Susie Mesure

Life’s survivors: The Angel of Rome and Other Stories, by Jess Walter, reviewed

Come for the satire, stay for the one-liners, and take succour from the hope Walter finds in a world where everyone needs an angel from time to time

Jess Walter. 
issue 13 May 2023

Anyone who has read Jess Walter’s Beautiful Ruins will want to turn straight to ‘The Angel of Rome’, the title story in this second collection by the versatile American author. Like the novel that elevated Walter from an underrated writer of police procedurals and thrillers to one capable of bestsellers, ‘The Angel of Rome’ is set in Italy and features a filmset and glamorous actors.

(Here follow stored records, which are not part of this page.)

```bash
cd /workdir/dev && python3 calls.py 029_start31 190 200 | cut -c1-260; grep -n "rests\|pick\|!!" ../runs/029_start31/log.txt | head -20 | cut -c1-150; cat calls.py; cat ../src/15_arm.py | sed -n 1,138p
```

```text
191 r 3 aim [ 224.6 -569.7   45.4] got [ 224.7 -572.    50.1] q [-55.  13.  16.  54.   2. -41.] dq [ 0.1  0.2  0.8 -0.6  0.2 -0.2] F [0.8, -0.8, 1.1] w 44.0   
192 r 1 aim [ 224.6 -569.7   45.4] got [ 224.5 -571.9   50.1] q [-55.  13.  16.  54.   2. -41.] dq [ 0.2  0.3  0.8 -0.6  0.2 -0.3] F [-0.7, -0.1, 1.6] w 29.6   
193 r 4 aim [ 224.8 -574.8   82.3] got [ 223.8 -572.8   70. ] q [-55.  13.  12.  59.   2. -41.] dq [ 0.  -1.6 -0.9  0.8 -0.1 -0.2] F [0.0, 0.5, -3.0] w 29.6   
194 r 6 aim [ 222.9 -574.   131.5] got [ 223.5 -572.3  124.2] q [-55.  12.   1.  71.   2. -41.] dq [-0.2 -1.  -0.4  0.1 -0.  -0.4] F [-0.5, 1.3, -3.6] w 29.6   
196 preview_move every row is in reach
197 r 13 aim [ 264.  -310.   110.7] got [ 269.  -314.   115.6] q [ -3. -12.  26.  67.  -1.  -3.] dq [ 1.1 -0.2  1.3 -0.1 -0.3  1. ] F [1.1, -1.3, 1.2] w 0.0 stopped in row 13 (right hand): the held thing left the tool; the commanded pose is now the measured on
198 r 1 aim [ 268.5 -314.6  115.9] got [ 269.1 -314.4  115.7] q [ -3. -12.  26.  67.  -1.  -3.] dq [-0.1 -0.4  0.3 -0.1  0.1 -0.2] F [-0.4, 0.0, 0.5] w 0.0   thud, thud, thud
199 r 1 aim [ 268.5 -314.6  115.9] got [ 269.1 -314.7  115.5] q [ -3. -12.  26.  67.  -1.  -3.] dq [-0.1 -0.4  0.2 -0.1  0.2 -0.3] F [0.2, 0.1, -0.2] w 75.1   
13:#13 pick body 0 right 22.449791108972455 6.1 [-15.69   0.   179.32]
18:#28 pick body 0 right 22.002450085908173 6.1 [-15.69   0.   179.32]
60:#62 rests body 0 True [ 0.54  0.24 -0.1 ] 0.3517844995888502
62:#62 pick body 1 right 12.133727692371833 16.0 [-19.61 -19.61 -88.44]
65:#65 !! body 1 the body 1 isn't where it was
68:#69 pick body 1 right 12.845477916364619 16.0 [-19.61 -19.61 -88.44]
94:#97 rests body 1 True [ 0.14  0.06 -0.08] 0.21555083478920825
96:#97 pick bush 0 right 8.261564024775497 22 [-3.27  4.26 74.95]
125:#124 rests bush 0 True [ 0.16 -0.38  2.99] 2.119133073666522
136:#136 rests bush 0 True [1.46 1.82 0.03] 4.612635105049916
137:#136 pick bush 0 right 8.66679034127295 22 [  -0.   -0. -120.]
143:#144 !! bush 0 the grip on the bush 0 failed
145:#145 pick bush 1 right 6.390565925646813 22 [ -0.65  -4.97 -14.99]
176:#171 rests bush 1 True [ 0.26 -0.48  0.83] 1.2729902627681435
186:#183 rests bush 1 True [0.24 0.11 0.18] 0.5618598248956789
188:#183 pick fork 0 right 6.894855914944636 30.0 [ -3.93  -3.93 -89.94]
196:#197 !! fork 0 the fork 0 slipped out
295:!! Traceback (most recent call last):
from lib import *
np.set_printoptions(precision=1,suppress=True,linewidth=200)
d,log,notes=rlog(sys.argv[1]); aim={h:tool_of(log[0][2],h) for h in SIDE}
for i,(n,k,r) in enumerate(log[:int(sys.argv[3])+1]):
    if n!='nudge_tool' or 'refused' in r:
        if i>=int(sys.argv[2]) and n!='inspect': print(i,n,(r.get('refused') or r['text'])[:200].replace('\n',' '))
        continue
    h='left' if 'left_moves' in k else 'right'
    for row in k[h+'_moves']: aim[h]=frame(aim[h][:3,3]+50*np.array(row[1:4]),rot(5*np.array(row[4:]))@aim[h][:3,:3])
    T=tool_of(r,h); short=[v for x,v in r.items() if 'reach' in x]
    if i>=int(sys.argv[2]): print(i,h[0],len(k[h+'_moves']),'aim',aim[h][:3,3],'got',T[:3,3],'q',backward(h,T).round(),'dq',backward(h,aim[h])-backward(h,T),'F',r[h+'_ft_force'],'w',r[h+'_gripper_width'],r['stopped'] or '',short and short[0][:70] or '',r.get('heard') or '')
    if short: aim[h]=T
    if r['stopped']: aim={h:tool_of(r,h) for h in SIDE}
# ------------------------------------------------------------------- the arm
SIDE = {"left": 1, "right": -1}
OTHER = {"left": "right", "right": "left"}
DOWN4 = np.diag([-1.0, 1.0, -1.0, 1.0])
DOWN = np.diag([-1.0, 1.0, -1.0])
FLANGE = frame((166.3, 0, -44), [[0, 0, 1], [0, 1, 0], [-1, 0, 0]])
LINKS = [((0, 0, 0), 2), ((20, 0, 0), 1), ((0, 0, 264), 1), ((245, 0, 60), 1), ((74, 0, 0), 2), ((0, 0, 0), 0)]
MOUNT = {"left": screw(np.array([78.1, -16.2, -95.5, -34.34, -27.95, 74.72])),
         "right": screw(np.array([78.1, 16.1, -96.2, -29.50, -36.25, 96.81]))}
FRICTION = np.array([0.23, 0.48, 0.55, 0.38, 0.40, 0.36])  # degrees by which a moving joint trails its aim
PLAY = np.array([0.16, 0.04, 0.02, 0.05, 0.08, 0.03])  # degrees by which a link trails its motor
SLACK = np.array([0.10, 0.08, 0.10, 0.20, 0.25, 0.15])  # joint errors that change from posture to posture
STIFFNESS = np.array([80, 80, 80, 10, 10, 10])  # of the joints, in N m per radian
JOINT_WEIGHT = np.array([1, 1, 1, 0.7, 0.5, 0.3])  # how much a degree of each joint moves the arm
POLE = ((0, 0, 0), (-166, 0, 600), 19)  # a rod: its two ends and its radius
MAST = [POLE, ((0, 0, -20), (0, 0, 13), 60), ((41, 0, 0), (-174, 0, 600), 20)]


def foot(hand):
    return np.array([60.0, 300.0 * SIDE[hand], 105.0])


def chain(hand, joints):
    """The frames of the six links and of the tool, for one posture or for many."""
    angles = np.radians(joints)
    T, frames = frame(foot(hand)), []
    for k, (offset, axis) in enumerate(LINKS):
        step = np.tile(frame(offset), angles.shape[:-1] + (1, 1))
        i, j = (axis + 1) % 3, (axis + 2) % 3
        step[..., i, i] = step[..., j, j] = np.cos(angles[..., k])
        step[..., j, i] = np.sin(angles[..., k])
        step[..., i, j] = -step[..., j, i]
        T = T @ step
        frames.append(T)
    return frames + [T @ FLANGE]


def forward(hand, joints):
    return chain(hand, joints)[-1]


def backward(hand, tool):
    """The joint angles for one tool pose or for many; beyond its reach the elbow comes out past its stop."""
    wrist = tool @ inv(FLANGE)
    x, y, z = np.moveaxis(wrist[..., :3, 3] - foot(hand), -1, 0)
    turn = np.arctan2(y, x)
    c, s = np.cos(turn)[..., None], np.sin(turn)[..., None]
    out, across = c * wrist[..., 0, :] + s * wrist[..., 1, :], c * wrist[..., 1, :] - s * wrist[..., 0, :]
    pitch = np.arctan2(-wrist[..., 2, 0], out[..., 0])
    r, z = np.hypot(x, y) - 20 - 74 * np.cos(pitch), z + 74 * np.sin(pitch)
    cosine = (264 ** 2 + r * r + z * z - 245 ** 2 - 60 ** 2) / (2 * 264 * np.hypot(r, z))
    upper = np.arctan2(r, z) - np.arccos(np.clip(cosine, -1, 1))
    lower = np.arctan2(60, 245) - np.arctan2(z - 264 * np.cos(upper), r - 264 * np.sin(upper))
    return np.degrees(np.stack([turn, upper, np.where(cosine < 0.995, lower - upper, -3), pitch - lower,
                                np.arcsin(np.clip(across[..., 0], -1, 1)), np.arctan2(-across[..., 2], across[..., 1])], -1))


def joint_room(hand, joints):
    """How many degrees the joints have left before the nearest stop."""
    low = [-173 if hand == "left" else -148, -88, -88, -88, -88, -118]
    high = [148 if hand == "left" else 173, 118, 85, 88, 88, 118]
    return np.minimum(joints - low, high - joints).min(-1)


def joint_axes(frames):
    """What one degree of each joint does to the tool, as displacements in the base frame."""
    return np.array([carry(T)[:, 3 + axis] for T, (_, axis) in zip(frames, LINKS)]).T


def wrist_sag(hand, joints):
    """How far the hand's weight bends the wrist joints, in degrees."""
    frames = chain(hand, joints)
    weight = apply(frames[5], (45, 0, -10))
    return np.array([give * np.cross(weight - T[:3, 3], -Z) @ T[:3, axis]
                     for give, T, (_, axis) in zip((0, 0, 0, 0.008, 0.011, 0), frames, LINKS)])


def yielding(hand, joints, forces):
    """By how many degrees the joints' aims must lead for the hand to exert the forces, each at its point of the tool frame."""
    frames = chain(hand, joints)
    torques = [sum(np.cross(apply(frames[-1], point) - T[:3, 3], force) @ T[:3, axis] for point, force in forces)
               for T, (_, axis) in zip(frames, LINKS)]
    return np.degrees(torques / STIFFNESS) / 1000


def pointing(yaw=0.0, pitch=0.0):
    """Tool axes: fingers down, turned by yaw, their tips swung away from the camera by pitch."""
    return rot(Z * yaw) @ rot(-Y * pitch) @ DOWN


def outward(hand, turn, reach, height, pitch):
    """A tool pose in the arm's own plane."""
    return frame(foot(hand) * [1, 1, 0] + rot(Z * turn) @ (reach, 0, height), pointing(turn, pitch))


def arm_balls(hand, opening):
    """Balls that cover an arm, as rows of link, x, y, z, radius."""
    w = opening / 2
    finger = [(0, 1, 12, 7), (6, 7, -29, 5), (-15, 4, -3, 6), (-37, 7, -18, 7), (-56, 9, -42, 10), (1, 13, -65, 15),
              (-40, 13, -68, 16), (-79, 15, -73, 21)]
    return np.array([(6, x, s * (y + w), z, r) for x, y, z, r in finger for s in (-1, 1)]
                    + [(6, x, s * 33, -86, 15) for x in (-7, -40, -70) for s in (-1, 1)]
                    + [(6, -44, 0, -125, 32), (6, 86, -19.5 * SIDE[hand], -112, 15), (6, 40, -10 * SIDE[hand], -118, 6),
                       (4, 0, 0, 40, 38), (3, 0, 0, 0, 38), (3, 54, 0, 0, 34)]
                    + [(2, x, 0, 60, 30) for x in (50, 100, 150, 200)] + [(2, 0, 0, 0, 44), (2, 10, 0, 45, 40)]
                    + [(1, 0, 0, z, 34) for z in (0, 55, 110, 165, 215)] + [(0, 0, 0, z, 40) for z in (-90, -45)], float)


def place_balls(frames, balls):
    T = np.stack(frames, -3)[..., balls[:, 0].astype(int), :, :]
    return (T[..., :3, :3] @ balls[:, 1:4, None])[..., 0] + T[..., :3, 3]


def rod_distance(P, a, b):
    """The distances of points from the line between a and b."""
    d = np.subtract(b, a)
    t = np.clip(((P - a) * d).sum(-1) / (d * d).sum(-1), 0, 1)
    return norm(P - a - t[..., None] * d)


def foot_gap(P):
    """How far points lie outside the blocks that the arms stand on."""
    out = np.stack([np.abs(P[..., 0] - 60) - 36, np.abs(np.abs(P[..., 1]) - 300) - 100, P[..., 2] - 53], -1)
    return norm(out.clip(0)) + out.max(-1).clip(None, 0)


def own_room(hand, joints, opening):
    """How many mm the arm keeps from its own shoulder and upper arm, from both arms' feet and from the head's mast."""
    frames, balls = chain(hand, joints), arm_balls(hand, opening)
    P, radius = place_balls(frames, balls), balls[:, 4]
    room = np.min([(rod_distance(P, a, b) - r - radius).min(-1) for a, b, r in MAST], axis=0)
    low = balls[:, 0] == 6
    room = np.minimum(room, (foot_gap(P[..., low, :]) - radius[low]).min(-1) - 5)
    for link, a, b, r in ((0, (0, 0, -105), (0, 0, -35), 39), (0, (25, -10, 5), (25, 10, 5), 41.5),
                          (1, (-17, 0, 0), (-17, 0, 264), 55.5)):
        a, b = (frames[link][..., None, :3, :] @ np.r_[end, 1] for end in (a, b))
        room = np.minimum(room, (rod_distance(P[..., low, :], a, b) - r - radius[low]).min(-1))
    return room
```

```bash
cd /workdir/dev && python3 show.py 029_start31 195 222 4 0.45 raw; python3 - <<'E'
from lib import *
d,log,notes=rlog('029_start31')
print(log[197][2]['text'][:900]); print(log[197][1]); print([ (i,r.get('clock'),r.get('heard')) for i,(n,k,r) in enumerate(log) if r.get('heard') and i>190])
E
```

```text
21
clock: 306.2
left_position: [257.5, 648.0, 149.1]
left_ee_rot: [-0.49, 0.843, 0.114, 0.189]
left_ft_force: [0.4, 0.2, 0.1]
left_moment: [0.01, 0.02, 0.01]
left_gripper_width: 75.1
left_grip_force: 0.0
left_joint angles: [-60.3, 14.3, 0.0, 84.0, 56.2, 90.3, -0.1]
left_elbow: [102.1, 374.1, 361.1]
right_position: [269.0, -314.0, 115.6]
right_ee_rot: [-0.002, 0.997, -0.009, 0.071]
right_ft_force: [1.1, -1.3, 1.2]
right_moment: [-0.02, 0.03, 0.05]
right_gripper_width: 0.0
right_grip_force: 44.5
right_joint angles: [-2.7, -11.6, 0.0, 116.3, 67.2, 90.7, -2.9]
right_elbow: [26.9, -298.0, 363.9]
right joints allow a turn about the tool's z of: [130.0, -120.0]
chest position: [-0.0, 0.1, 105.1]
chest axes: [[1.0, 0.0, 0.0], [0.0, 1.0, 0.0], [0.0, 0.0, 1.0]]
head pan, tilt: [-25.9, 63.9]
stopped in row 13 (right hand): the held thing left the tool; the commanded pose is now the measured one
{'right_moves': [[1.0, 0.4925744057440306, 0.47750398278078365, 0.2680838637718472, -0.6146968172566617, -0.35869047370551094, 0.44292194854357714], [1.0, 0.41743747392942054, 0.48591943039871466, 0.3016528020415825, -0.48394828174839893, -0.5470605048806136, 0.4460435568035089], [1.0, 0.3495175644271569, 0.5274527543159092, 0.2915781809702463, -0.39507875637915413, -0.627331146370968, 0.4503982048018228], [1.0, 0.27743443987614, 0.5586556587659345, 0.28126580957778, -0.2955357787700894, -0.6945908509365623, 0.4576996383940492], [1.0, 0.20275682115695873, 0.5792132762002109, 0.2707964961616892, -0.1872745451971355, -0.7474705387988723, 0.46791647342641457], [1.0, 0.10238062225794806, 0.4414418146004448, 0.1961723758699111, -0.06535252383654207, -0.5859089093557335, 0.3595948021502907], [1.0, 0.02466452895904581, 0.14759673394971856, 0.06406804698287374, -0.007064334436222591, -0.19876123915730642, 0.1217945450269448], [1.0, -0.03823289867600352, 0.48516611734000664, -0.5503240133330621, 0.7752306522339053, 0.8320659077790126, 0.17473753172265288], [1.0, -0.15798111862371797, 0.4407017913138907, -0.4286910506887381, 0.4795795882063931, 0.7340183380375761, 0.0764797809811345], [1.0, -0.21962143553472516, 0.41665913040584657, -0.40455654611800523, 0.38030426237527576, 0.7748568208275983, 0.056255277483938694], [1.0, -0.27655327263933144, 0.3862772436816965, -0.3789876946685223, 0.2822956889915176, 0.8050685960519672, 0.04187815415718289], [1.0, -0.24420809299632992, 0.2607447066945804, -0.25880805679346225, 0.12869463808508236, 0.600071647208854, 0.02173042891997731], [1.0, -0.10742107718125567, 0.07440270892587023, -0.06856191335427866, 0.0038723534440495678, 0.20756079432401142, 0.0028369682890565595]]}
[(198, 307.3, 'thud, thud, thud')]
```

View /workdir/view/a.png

Both are also partly based on real life.

In Beautiful Ruins, Walter plays with what happened during the filming of the 1963 epic Cleopatra. Here he bases the story on an episode in the life of Edoardo Ballerini, an actor who read Beautiful Ruins. Walter, who lives in Spokane, Washington, co-credits Ballerini at the end of the story, which is about Jack Rigel, a shy 21-year-old wannabe writer who stumbles across a filmset while studying Latin, badly, on a scholarship in Rome.

Rigel’s angel is a washed-up American TV actor who enlists him as his translator and confidant.